SAN FRANCISCO — A settlement has been reached in J.I. v. United States, a lawsuit filed by the ACLU of Northern California on behalf of a woman who was sexually assaulted by a U.S. border patrol agent when she was 17 years old.
In July of 2016, two sisters, then 19 and 17, lost their way while traveling to the US from Guatemala, and encountered U.S. Customs and Border Protection (CBP) officers in Texas. They flagged down a car to ask for help and were taken to a CBP field office. Once there, the sisters were led by a federal officer into a closet-like room one at a time, told to remove all their clothes, and sexually assaulted.
In 2018, the ACLU of Northern California filed suit on behalf of one of the sisters, J.I. The U.S. government has agreed to pay J.I. $125,000 to drop the case.

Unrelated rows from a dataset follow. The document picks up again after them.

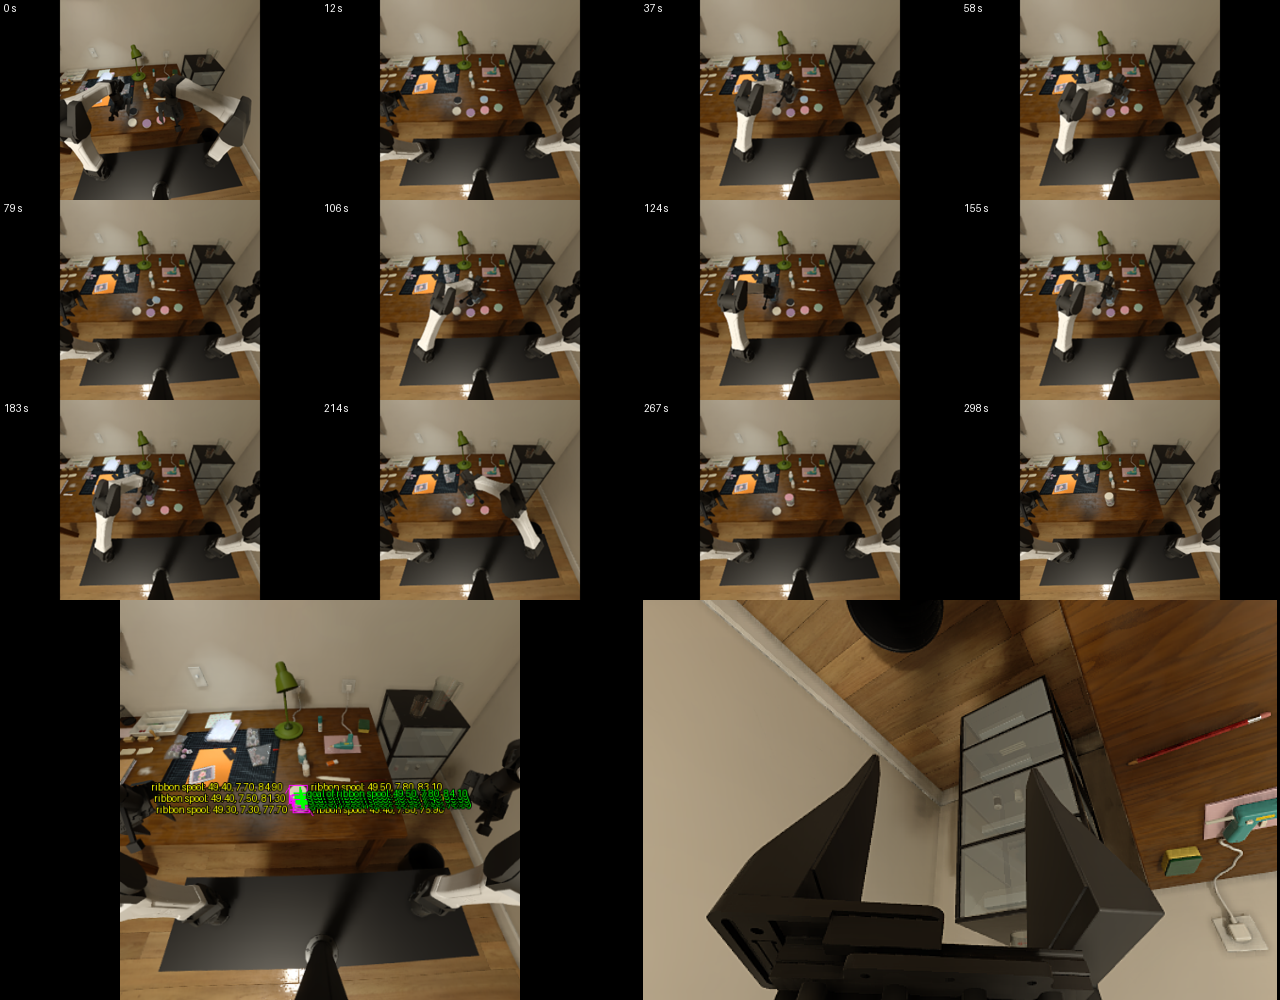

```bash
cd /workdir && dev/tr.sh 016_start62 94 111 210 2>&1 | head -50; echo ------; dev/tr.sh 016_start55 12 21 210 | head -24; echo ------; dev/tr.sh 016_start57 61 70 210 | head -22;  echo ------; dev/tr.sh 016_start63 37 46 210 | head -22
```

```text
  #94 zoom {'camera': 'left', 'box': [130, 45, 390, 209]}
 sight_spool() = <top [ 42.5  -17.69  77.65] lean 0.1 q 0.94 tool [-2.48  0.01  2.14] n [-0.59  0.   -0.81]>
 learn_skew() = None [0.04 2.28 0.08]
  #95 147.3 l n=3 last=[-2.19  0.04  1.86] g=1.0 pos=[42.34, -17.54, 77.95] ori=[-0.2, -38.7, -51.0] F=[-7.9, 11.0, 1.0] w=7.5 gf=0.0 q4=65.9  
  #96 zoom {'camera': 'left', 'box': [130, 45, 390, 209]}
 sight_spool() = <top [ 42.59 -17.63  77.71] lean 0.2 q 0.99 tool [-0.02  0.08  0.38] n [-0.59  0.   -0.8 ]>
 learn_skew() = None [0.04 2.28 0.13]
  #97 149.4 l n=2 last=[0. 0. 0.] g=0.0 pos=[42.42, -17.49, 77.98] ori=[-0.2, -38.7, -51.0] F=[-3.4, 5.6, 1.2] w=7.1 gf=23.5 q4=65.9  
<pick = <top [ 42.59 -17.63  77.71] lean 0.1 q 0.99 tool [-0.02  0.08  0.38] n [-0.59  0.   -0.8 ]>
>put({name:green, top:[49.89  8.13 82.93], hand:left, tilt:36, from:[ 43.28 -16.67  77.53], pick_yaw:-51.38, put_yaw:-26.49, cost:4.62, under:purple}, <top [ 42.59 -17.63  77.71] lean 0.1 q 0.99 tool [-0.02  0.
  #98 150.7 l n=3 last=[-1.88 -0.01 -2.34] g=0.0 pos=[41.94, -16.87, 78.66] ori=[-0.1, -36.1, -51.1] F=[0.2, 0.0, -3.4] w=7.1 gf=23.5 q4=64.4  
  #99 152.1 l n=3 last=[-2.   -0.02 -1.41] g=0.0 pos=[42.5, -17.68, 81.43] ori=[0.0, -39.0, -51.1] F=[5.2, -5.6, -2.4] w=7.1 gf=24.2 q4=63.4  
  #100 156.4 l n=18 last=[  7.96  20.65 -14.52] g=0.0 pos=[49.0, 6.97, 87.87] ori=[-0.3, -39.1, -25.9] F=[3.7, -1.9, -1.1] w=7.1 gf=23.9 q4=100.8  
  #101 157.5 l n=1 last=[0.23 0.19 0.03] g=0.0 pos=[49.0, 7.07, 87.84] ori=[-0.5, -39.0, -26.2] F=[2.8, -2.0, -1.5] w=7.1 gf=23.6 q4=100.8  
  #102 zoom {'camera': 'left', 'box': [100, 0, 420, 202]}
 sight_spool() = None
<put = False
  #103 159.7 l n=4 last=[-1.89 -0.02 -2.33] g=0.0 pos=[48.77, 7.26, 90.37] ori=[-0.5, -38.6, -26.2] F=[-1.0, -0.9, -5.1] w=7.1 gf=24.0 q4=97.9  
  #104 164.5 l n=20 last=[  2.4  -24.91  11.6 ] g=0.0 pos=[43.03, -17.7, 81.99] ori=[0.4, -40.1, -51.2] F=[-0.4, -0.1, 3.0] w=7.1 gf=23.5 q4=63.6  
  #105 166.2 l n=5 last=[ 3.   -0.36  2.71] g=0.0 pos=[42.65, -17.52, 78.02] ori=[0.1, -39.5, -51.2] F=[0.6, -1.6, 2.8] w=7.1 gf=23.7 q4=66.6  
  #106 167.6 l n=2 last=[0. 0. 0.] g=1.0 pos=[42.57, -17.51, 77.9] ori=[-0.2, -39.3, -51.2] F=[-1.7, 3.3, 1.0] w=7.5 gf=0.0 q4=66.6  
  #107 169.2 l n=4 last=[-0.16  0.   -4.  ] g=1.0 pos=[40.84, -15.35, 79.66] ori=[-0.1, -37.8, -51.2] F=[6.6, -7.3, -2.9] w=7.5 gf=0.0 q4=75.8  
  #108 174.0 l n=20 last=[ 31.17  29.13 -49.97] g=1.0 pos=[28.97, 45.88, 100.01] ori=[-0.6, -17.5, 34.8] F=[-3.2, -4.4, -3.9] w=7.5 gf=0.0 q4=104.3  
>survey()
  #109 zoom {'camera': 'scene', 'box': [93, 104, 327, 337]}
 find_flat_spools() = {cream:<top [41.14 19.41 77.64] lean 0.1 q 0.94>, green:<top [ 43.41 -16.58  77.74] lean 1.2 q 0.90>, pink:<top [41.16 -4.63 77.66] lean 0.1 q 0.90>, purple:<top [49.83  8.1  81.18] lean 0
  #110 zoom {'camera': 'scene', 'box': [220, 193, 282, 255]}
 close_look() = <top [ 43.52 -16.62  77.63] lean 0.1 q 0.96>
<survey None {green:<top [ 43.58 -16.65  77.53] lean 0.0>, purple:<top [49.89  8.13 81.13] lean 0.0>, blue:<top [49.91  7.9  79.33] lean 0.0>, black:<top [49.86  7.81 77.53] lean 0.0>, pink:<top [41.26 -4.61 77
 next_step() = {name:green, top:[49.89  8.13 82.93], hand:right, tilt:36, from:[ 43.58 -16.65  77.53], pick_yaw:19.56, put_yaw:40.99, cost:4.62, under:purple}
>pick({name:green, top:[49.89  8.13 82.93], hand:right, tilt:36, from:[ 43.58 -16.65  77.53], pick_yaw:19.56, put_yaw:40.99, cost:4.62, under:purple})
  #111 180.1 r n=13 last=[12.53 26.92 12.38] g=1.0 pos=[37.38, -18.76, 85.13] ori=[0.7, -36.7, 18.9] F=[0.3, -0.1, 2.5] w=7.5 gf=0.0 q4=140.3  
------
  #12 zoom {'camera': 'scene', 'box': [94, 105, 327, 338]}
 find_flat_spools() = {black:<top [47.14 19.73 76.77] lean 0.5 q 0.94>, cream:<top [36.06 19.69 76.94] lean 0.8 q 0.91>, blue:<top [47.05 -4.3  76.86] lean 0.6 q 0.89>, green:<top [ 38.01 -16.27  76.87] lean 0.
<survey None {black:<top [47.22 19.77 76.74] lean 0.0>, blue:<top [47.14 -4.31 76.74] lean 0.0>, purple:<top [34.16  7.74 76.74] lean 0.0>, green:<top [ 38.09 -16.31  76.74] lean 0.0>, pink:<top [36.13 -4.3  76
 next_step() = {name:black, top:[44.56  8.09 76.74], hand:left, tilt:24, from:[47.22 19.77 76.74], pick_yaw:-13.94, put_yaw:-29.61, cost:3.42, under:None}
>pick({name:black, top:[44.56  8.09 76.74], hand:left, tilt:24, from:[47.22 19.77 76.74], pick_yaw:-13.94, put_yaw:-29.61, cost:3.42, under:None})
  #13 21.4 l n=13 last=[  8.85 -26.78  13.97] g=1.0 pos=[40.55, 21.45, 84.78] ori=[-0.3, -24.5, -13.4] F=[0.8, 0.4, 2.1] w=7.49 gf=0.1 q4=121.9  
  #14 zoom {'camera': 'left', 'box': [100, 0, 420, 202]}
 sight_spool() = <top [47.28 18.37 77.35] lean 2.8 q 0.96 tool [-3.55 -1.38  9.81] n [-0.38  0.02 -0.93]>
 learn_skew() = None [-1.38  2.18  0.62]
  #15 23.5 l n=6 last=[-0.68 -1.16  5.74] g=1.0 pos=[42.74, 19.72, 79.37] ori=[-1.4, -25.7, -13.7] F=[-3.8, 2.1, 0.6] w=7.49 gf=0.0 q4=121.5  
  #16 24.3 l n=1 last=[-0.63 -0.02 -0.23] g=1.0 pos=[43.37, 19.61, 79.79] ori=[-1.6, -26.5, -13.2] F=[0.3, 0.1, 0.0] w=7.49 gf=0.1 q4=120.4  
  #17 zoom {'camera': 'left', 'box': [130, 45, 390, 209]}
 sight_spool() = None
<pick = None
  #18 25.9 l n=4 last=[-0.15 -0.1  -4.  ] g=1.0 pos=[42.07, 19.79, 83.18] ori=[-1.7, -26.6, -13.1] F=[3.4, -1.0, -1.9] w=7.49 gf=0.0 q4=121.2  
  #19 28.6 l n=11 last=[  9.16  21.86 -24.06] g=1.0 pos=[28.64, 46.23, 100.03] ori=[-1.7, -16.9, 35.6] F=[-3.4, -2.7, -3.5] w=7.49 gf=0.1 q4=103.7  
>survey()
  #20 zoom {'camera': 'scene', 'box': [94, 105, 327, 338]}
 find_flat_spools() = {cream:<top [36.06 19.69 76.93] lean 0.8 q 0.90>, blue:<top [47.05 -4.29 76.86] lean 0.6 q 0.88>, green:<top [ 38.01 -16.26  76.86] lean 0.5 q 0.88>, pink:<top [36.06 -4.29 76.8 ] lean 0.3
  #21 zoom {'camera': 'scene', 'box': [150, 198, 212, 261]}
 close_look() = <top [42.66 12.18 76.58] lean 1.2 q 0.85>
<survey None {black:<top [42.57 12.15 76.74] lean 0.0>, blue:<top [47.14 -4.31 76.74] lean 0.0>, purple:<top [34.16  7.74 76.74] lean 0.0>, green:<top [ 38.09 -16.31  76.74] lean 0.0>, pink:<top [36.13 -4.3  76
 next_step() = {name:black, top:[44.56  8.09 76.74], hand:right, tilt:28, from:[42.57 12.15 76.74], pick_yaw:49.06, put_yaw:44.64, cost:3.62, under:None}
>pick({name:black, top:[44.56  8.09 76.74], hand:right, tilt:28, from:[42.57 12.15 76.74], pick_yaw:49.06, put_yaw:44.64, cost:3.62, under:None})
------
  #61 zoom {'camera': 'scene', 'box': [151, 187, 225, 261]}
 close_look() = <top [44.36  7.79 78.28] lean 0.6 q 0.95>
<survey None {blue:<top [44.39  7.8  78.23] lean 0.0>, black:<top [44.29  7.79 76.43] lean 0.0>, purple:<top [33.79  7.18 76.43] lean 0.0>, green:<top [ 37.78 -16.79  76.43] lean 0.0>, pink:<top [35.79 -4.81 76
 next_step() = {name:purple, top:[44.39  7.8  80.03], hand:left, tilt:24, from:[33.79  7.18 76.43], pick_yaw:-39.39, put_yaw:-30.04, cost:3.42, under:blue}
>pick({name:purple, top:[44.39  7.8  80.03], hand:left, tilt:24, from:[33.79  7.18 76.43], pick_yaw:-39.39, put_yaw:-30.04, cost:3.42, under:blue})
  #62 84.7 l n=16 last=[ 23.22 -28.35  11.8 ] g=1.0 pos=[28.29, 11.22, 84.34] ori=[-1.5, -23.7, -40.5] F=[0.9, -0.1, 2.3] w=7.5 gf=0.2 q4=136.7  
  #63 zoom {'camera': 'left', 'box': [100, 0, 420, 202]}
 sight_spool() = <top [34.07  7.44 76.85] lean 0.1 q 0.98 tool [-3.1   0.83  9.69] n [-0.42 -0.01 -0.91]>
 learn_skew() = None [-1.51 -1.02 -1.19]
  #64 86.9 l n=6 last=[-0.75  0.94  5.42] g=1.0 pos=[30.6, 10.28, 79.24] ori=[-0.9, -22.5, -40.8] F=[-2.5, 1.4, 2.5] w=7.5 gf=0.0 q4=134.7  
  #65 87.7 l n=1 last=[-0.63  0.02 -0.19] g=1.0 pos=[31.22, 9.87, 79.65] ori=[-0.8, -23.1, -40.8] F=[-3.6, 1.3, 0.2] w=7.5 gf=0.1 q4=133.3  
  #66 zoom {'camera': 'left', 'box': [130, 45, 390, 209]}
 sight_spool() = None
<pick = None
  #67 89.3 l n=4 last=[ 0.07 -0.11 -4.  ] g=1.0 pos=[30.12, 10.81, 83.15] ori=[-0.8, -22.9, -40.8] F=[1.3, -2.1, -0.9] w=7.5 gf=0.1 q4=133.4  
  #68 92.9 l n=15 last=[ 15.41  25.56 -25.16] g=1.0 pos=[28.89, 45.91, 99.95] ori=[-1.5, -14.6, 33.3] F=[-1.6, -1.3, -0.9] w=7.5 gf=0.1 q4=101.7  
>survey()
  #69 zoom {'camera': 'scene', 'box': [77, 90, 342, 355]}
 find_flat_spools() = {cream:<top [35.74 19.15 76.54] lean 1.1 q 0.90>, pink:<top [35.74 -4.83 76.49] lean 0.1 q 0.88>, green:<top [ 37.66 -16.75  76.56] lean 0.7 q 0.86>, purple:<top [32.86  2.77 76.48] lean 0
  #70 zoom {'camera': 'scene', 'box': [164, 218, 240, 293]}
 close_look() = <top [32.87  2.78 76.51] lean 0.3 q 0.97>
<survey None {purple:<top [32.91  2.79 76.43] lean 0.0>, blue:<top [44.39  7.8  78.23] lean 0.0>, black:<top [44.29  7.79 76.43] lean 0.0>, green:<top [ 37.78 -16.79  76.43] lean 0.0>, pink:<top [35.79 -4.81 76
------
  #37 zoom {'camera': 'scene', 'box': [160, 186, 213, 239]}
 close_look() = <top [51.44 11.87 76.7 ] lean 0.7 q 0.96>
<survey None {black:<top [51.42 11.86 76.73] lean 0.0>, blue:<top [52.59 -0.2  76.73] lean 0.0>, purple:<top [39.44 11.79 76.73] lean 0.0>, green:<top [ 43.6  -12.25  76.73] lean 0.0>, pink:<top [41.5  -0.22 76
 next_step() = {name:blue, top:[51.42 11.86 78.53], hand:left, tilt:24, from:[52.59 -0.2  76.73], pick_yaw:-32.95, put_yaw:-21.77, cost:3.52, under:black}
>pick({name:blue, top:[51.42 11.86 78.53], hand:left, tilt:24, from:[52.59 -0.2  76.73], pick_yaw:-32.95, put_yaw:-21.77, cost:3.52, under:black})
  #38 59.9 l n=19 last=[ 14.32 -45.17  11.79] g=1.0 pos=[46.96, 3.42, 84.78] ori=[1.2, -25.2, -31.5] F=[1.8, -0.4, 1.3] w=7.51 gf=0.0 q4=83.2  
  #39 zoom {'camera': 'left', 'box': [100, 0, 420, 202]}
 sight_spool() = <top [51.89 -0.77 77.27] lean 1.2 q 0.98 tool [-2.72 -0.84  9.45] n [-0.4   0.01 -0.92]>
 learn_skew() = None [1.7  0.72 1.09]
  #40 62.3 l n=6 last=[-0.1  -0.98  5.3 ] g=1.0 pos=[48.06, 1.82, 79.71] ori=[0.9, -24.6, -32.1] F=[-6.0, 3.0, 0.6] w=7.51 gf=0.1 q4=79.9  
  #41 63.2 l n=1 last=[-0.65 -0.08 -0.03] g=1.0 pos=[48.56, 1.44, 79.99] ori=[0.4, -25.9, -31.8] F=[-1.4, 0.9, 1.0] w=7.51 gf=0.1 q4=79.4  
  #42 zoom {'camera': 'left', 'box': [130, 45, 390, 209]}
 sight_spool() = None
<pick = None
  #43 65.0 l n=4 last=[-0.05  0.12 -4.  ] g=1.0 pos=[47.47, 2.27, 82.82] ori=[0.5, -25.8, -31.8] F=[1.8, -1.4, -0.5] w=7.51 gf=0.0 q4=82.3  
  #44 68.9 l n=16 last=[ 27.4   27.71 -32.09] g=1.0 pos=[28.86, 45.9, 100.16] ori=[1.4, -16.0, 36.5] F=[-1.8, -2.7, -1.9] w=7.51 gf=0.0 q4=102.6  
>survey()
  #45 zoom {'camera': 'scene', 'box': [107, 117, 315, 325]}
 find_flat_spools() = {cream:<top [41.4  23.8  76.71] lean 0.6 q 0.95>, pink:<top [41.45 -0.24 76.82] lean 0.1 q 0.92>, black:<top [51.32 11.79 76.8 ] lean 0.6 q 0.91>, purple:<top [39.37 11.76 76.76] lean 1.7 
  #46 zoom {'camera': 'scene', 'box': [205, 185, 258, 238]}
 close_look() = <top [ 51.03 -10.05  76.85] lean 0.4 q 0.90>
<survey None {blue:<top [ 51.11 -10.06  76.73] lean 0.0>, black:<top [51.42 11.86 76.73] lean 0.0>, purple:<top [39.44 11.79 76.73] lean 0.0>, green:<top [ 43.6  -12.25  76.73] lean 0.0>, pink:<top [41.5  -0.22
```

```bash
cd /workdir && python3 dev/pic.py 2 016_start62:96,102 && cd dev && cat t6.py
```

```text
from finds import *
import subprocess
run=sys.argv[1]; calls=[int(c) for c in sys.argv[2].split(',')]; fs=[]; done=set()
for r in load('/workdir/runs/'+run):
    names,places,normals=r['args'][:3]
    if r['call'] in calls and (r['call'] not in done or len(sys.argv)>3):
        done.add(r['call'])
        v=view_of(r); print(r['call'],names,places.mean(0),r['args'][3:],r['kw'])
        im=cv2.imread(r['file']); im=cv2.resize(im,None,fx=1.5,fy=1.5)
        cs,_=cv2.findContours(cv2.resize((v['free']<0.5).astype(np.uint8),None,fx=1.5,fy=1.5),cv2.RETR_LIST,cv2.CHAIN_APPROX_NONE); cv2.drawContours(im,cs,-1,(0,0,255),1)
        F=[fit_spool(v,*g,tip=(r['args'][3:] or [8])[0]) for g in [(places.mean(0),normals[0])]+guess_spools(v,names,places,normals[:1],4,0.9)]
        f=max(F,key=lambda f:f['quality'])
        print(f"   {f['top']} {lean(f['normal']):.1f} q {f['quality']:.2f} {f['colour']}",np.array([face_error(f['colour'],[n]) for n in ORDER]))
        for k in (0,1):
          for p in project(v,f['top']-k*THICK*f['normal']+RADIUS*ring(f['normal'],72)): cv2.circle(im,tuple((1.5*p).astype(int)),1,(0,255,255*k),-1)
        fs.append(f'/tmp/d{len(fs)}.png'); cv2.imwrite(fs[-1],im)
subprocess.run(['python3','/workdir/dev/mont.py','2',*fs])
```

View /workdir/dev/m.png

“We’re glad our client will receive some compensation for the emotional and physical abuse that a border patrol agent inflicted on her,” said ACLU of Northern California Staff Attorney Angélica Salceda. “Too often, immigrant children seeking refuge from trauma and abuse in their home countries experience additional mistreatment at the hands of CBP. These officers are not above the law, and abuses of power must not be tolerated.”
It is unclear whether the agent, Fernando Saucedo III, faced disciplinary action, or whether he is still employed by CBP.